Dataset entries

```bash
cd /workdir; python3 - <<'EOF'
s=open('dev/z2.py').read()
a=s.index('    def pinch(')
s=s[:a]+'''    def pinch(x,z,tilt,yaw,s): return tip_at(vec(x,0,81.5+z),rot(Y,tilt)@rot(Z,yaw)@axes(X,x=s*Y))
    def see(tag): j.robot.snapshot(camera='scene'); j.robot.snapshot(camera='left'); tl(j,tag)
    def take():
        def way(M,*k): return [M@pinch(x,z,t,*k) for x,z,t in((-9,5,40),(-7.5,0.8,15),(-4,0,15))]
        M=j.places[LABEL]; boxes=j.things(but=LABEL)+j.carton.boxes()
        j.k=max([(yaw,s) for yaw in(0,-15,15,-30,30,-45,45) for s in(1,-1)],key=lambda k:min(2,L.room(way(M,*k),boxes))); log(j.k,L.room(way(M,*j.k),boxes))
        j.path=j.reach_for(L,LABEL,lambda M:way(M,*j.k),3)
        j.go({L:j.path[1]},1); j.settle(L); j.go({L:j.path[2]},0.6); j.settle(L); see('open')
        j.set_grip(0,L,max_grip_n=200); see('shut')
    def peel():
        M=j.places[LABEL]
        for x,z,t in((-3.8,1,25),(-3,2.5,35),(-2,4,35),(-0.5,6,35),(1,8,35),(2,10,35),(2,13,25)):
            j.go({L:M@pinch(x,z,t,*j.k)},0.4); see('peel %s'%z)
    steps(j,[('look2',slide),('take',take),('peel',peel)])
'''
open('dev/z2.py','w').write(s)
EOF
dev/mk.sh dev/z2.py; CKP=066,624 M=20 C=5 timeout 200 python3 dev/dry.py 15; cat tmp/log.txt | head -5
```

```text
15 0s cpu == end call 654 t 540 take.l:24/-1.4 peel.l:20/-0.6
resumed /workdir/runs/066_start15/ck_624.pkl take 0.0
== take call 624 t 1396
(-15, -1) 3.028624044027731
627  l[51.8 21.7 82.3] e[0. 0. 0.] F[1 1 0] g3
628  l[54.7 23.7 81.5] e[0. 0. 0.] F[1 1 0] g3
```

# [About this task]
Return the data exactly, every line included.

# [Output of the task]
```bash
cd /workdir; python3 - <<'EOF'
s=open('dev/z2.py').read()
a=s.index('    def pinch(')
s=s[:a]+'''    def pinch(x,z,tilt,yaw,s): return tip_at(vec(x,0,81.5+z),rot(Y,tilt)@rot(Z,yaw)@axes(X,x=s*Y))
    def see(tag): j.robot.snapshot(camera='scene'); j.robot.snapshot(camera='left'); tl(j,tag)
    def take():
        def way(M,*k): return [M@pinch(x,z,t,*k) for x,z,t in((-9,5,40),(-7.5,0.8,15),(-4,0,15))]
        M=j.places[LABEL]; boxes=j.things(but=LABEL)+j.carton.boxes()
        j.k=max([(yaw,s) for yaw in(0,-15,15,-30,30,-45,45) for s in(1,-1)],key=lambda k:min(2,L.room(way(M,*k),boxes))); log(j.k,L.room(way(M,*j.k),boxes))
        j.path=j.reach_for(L,LABEL,lambda M:way(M,*j.k),3)
        j.go({L:j.path[1]},1); j.settle(L); j.go({L:j.path[2]},0.6); j.settle(L); see('open')
        j.set_grip(0,L,max_grip_n=200); see('shut')
    def peel():
        M=j.places[LABEL]
        for x,z,t in((-3.8,1,25),(-3,2.5,35),(-2,4,35),(-0.5,6,35),(1,8,35),(2,10,35),(2,13,25)):
            j.go({L:M@pinch(x,z,t,*j.k)},0.4); see('peel %s'%z)
    steps(j,[('look2',slide),('take',take),('peel',peel)])
'''
open('dev/z2.py','w').write(s)
EOF
dev/mk.sh dev/z2.py; CKP=066,624 M=20 C=5 timeout 200 python3 dev/dry.py 15; cat tmp/log.txt | head -5
```

```text
15 0s cpu == end call 654 t 540 take.l:24/-1.4 peel.l:20/-0.6
resumed /workdir/runs/066_start15/ck_624.pkl take 0.0
== take call 624 t 1396
(-15, -1) 3.028624044027731
627  l[51.8 21.7 82.3] e[0. 0. 0.] F[1 1 0] g3
628  l[54.7 23.7 81.5] e[0. 0. 0.] F[1 1 0] g3
```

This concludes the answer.